Butcher, naked, a black mask over his eyes, sat beside her.
“Lean over, girl,” said the man behind the camera.
Butcher wrapped his hand around the back of her neck to push her head down, letting go only when her face was inches from his thighs, her long dark hair pooling in his lap.
She jerked upright at the screaming of the whistle, echoed by the conductor’s final warning of departure: “Tucker’s Creek to Louisville. All aboard!”
Mabel sprang to her feet. “We have to go back!”
Wallace caught her hand. “Mabel, the train’s moving.”
She stumbled across his legs and fell headfirst into the aisle. Righting herself, she crawled a few feet forward. “Stop!” she cried, her face wild.
With the help of another man, Wallace lifted her up and got her back to their seat. All through the car, passengers stared and pointed, murmuring their concern and irritation.

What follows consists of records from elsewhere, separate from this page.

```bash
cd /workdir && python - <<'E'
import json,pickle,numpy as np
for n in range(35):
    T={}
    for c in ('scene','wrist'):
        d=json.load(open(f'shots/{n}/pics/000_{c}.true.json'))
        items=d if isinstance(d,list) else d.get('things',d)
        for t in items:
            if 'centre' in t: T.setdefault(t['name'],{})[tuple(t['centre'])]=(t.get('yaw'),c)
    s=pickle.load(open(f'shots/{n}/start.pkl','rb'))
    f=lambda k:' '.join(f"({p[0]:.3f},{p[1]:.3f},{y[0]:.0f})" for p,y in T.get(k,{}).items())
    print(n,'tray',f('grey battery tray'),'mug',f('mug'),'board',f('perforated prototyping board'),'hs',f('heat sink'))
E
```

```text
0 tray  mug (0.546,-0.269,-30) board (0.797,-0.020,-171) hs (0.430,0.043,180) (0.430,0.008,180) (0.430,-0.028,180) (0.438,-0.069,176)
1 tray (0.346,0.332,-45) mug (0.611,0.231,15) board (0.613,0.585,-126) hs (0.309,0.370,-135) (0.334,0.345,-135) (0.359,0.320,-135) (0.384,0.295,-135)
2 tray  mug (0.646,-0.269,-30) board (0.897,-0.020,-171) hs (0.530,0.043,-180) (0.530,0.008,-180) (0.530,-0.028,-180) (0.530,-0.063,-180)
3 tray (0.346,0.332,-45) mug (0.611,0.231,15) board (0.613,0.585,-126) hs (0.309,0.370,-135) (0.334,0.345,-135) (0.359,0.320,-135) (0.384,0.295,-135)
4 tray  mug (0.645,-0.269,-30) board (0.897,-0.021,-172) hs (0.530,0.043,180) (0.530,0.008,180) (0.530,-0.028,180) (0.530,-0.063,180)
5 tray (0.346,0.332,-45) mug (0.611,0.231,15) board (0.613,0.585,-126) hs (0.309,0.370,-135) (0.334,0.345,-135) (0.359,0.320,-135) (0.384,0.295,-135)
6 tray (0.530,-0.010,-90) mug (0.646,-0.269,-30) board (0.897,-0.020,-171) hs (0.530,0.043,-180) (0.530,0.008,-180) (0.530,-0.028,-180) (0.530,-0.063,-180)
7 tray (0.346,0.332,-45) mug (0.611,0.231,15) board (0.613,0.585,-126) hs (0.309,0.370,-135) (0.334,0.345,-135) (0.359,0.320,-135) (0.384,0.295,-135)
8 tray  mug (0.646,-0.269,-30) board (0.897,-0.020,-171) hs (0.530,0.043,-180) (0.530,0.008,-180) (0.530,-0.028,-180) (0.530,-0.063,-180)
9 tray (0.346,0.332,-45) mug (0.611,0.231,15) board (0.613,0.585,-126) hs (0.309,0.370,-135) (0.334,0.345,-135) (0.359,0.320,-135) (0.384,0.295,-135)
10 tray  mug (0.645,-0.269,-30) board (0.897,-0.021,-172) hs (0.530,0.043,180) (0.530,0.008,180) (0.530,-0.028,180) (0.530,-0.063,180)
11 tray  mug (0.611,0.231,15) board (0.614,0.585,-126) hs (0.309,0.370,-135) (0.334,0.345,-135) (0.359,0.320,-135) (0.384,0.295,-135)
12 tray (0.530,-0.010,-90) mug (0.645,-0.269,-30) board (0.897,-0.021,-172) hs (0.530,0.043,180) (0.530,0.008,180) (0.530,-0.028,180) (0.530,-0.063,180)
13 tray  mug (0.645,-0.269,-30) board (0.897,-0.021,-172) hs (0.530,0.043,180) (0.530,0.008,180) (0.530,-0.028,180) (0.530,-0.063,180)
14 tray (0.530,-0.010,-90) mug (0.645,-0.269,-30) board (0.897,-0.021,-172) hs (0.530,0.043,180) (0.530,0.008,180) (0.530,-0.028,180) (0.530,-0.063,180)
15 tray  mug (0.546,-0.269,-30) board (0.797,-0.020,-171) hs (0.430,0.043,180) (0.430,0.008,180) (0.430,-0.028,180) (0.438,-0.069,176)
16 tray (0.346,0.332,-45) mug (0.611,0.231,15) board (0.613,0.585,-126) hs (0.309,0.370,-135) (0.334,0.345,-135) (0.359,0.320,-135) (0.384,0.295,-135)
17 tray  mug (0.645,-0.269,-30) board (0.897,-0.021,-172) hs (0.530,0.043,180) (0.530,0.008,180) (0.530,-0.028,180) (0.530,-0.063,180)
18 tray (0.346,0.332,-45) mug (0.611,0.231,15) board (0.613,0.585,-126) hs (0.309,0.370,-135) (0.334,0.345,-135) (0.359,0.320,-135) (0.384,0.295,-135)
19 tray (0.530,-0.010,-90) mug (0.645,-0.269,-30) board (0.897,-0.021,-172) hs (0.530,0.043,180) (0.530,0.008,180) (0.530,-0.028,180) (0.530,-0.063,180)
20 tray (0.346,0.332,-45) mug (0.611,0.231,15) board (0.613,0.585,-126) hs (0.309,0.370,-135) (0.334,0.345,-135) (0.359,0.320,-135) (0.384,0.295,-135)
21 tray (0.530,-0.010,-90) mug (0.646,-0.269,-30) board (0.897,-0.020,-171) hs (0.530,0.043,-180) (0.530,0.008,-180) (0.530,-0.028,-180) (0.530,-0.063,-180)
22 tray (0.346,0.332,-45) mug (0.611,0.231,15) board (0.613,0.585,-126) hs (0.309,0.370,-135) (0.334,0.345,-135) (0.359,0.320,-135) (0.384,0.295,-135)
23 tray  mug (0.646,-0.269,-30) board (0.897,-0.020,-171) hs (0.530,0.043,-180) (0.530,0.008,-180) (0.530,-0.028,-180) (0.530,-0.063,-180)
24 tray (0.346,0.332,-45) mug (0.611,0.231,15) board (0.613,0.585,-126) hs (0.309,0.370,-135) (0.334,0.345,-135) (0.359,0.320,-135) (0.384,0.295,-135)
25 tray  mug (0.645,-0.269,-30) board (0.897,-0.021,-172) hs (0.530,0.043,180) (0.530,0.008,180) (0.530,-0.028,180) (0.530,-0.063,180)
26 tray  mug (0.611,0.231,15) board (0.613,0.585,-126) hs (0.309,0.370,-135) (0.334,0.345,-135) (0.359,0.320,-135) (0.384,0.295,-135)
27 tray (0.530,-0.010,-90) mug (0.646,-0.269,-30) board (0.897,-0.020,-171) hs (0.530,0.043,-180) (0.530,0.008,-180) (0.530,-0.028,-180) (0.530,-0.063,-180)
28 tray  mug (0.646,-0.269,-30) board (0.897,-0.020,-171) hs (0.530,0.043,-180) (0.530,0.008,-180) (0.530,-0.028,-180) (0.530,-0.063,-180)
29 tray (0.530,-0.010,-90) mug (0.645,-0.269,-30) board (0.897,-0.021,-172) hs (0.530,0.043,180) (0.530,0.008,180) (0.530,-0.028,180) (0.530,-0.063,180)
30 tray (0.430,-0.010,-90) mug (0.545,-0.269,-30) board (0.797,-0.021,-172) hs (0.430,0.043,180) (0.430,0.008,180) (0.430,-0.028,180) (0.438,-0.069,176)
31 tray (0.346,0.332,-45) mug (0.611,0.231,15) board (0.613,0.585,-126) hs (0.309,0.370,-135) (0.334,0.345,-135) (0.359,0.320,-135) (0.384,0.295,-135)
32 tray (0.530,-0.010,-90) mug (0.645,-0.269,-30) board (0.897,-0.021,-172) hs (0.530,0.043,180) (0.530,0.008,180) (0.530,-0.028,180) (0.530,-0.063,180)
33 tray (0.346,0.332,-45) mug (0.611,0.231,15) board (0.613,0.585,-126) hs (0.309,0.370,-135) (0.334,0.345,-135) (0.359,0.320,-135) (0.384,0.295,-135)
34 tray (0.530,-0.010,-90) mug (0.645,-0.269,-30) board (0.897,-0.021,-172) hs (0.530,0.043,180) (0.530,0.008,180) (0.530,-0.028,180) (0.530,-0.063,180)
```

Wallace held her tightly, but still Mabel trembled. “Next stop,” she said. “We have to turn back at the next stop.”
“We can’t.” Wallace rocked her, his voice a singsong. “We can’t.”
“We can wait for Bertie at the station. We’ll all go on the late train.”
“Sweetheart,” Wallace said. “We can’t. You know we can’t.”
“In Louisville, then. We’ll meet her train in Louisville.”
“Mabel…”
“Please, Wallace.”
Though he touched his fingers to her lips to urge her to stay quiet, Mabel couldn’t stop the tears. “She mustn’t … She can’t go back to the house. What if she goes back to the house?”
“But you told her not to,” Wallace said. “In your note. Didn’t you?”